– Когда мы говорим о принципах функционирования российской власти, естественным образом появляется слово «авторитаризм». При этом не совсем понятно, что оно проясняет и проясняет ли что-нибудь. Имеет ли оно хоть какое-то объяснительное значение?
Хоть какое-то – имеет. Вот недавно умер Юрий Михайлович Лужков. Собственно, что сделал Лужков? Он у всех на глазах, во времена полного и безоговорочного демократического консенсуса, когда никому в голову даже не приходило, что можно произносить что-то иное, кроме клятв верности демократии (разве что Проханов выступал с антидемократических позиций, да и то это была, скорее, эстетская позиция, эстетический антидемократизм), буквально за несколько месяцев создал в Москве идеальную авторитарную модель управления. В июне 1992 года он был назначен мэром (не избран, а именно назначен), а уже в 1993 году хохотал в Верховном совете России, когда Верховный совет угрожал его снять. Снимете? Да каким образом? Это же моя власть. Здесь в Москве власть у меня. Это моя Москва. Это уже уверенное чувство хозяина власти. Не человека, временно избранного, а человека, которому власть принадлежит. Это его благоприобретенная собственность.

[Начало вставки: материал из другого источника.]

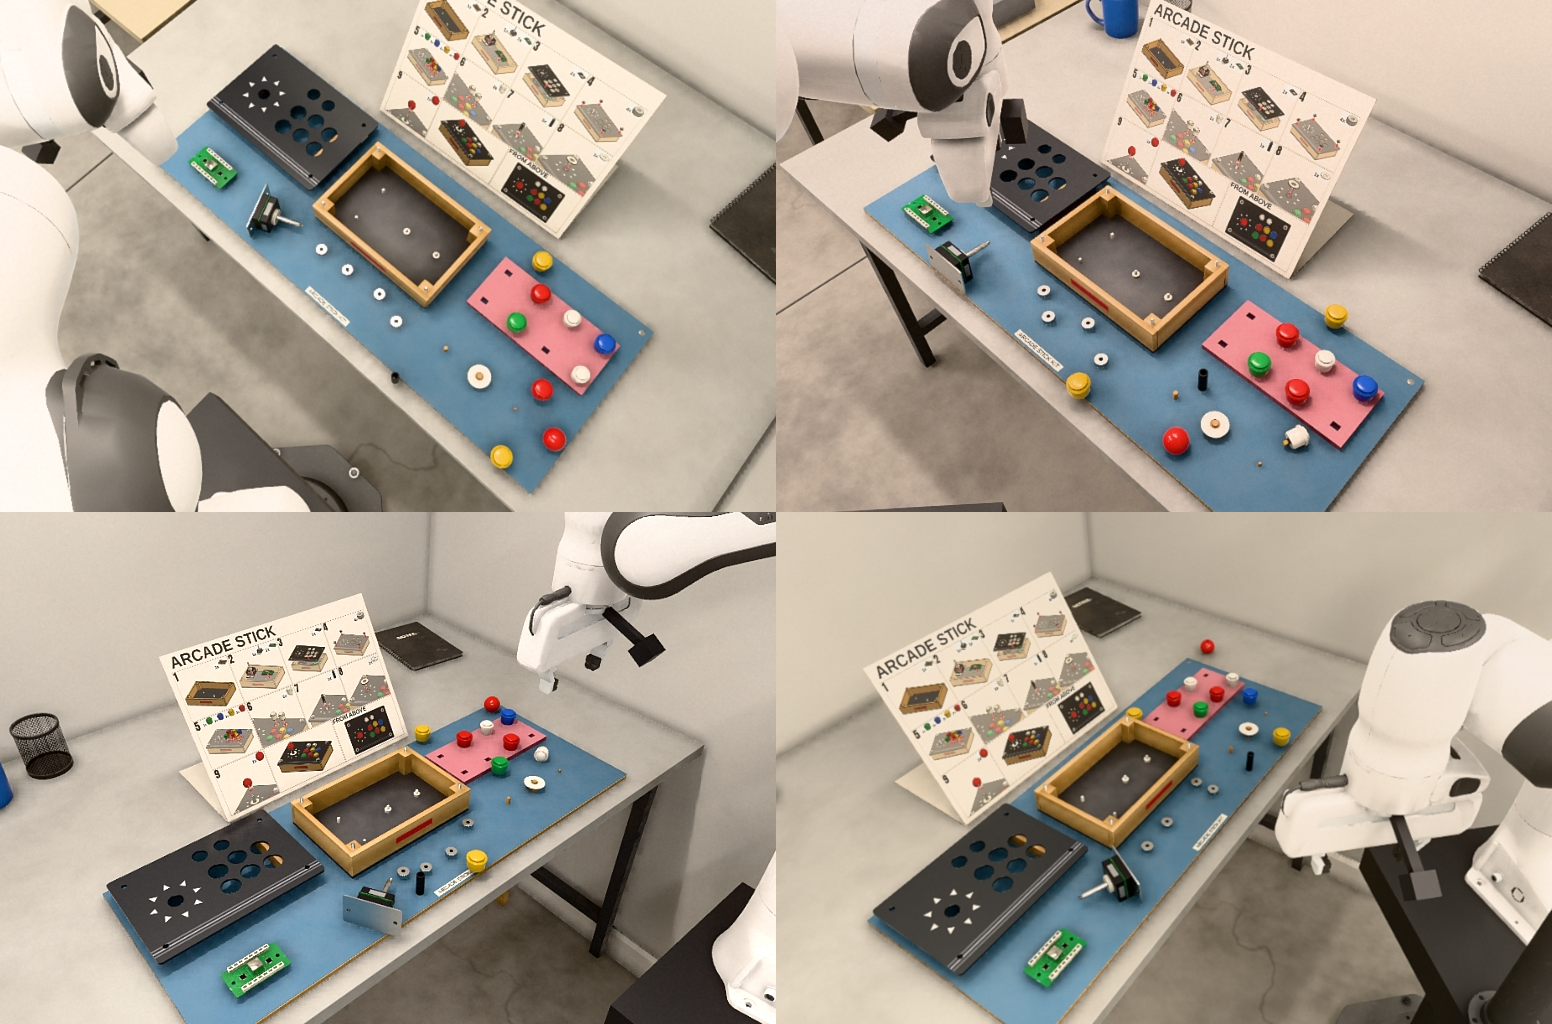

Вот так внутри демократического консенсуса просто взял и возник авторитаризм. И тут никто даже не видел противоречия. Как тогда же сформулировал министр печати и информации Михаил Федотов: «Настоящая демократия – это диктатура настоящего демократа». И это была вовсе не шутка, это все на полном серьезе.
Авторитаризм возник задолго до Путина как естественное развитие той революции сверху, которая произошла в России. Гефтер говорил (я правда, должен признаться, пропустил тогда это мимо ушей) – революция сверху это всегда процесс приватизации власти. В первую очередь, власти, а потом уже собственности и всего остального.
Лужков практически до конца сохранил модель дружелюбного авторитаризма. Дружелюбного, разумеется, вполне условно – по факту он мог быть совсем не дружелюбным, а вполне страшным. Когда Марат Гельман развернул кампанию против памятника Петру, то Зураб Церетели сказал Лужкову – и это была вполне стандартная форма, – не беспокойся, я сам решу вопрос. Лужков тогда ответил – нет, не надо, не трогай парня. Но мы все понимаем, сколько раз он этого не говорил. Часто вопрос так и решался. Собственно, Лужкову ничего такого не надо было приказывать, точно так же, как и сейчас Путину не надо ничего приказывать. Просто ему говорят: «Не беспокойся, я решу вопрос».